/ / Wyszukiwanie wydłużonych klastrów przy użyciu MATLAB - matlab, przetwarzanie obrazów, uczenie maszynowe, analiza skupień, segmentacja obrazu

Znalezienie wydłużonych klastrów za pomocą MATLAB - matlab, przetwarzanie obrazu, uczenie maszynowe, analiza skupień, segmentacja obrazu

Pozwól mi wyjaśnić, co próbuję zrobić. Mam wykres punktów / pikseli obrazu w przestrzeni RGB. Próbuję znaleźć wydłużone gromady w tej przestrzeni. Jestem całkiem nowy w technikach klastrowania i być może nie robię poprawnie, próbuję grupować używając klastrów k-średnich firmy MATLAB, ale wydaje się, że to nie jest najlepsze podejście w tym przypadku.

Muszę znaleźć "klastry kolorów".

To właśnie otrzymuję po zastosowaniu K-średnich na obrazie. wprowadź opis obrazu tutaj

Oto jak powinno wyglądać:

wprowadź opis obrazu tutaj

dla obrazu podobnego do tego:

wprowadź opis obrazu tutaj

Czy ktoś może mi powiedzieć, gdzie idę źle i co mogę zrobić, aby poprawić moje wyniki?

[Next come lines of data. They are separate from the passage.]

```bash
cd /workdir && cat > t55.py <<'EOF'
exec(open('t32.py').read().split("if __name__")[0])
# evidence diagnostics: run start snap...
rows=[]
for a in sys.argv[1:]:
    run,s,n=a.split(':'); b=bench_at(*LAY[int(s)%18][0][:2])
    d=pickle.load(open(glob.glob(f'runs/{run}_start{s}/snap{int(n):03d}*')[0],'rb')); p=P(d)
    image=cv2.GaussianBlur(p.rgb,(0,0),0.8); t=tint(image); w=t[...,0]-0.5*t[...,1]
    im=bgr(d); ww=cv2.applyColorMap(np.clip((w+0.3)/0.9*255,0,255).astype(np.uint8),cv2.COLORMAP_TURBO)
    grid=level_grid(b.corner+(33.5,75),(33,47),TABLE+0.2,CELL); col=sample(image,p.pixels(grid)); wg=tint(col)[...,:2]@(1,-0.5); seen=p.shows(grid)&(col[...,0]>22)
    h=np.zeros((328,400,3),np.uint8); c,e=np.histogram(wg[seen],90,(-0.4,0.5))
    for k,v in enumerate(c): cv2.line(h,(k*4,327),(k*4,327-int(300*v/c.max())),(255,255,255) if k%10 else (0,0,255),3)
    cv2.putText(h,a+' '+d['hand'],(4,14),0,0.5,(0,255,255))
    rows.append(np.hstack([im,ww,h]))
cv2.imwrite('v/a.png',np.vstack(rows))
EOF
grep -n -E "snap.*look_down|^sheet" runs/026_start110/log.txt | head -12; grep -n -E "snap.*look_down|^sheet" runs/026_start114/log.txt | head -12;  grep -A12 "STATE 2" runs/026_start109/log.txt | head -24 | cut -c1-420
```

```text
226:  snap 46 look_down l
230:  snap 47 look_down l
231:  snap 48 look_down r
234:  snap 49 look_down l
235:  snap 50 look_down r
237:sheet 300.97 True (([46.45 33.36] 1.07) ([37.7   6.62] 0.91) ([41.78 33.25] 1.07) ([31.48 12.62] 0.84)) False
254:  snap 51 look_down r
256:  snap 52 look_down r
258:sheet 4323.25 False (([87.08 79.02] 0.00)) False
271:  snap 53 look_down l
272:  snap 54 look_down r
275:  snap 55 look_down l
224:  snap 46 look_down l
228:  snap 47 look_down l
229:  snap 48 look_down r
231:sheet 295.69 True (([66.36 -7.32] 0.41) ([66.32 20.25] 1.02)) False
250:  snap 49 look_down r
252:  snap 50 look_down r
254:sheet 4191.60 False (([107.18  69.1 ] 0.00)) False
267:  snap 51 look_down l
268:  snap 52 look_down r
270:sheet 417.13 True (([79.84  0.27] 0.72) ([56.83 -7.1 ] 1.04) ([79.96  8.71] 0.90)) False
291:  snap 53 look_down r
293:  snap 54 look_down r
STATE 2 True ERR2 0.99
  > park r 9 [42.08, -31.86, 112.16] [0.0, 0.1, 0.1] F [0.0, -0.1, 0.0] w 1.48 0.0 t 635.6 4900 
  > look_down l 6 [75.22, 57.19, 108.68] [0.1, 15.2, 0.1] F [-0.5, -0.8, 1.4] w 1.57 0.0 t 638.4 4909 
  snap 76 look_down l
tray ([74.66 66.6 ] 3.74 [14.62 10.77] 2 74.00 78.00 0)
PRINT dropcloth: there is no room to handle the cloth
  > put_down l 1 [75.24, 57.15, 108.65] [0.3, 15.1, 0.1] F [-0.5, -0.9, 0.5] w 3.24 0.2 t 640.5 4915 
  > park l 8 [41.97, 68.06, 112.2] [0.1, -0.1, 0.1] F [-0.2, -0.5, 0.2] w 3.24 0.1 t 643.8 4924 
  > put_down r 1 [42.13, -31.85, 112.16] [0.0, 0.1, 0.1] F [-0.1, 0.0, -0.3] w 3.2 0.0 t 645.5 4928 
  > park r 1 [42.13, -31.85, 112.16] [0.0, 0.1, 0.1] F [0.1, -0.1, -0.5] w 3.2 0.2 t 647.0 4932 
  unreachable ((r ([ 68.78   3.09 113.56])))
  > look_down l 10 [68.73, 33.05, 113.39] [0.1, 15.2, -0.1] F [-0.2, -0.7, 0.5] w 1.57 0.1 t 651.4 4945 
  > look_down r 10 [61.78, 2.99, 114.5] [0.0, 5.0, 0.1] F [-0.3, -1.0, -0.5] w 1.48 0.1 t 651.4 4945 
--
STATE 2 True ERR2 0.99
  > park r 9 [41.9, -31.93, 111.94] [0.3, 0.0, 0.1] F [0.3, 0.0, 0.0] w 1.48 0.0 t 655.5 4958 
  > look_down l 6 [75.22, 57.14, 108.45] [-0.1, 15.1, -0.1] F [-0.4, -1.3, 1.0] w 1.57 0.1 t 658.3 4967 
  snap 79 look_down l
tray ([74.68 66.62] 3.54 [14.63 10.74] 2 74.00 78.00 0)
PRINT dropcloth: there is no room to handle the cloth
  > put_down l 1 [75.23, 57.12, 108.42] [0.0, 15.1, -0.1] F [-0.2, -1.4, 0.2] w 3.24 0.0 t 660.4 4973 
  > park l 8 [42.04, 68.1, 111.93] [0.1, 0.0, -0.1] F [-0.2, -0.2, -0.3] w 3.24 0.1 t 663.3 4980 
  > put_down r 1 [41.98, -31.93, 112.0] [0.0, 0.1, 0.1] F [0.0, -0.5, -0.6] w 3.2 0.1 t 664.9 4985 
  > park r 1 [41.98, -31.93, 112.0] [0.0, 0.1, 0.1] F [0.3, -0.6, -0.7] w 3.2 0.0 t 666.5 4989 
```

Uwaga: przepraszam za zdjęcia o niskiej rozdzielczości, są to najlepsze, jakie mam.

Odpowiedzi:

1 dla odpowiedzi № 1

k-oznacza w zasadzie założenie, że klastry sąw przybliżeniu sferyczny. W twoim przypadku zdecydowanie NIE są. Spróbuj dopasować Gaussa do każdego skupienia z niesferyczną macierzą kowariancji. Zasadniczo będziesz postępował zgodnie z tymi samymi krokami maksymalizacji oczekiwań (EM), co w k-średnich, z jedynym wyjątkiem, że będziesz także modelował i dopasowywał macierz kowariancji.

Oto zarys algorytmu

  1. init: przypisz każdy punkt losowo do jednego z nich k klastry.
  2. Dla każdego oszacowania klastra średnia i kowariancja
  3. Dla każdego punktu oszacuj jego prawdopodobieństwo przynależności do każdego klastra
    zauważ, że prawdopodobieństwo to opiera się nie tylko na odległości do środka (średniej), ale także na kształcie klastra, ponieważ jest on kodowany przez macierz kowariancji
  4. powtórz etapy 2 i 3 do momentu uzyskania zbieżności lub do momentu przekroczenia predefiniowanej liczby iteracji

2 dla odpowiedzi nr 2

Próbujesz powtórzyć wyniki tego artykułu? Powiedziałbym, po prostu rób to, co zrobili.

Jednak dodam, ponieważ są pewne problemy z bieżącymi odpowiedziami.

1) Tak, twoje klastry nie są sferyczne - co jestzałożenie k-znaczy czyni. DBSCAN i MeanShift to dwie bardziej popularne metody obsługi takich danych, ponieważ mogą obsługiwać niesferyczne dane. Jednak dane wydają się mieć jedną dużą centralną grupę, która rozprzestrzenia się na zewnątrz w kilku skończonych kierunkach.

W przypadku DBSCAN oznacza to, że wszystko znajdziew jeden klaster, lub wszystko jest jego własnym klastrem. Ponieważ DBSCAN ma założenie jednolitej gęstości i wymaga, aby klastry były rozdzielone pewnym marginesem.

MeanShift prawdopodobnie będzie miał trudności, ponieważwszystko wydaje się pochodzić z jednej centralnej bryły - tak będzie to obszar o największej gęstości, w którym punkty będą się zbliżać, i zbiegają się do jednej dużej gromady.

Moja rada to zmiana przestrzeni kolorów. RGB ma problemy, i to założenia większość algorytmówprawdopodobnie nie utrzyma się pod tym dobrze. Jaki algorytm grupowania powinien zostać użyty, prawdopodobnie zmieni się w przestrzeni różnych obiektów, ale mam nadzieję, że ułatwi to obsługę problemu.


1 dla odpowiedzi nr 3

Spojrzeć na oparte na gęstości algorytmy klastrowania, takie jak DBSCAN i MeanShift. Jeśli robisz to dla segmentacji, możesz chcieć dodać współrzędne pikseli do swoich wektorów.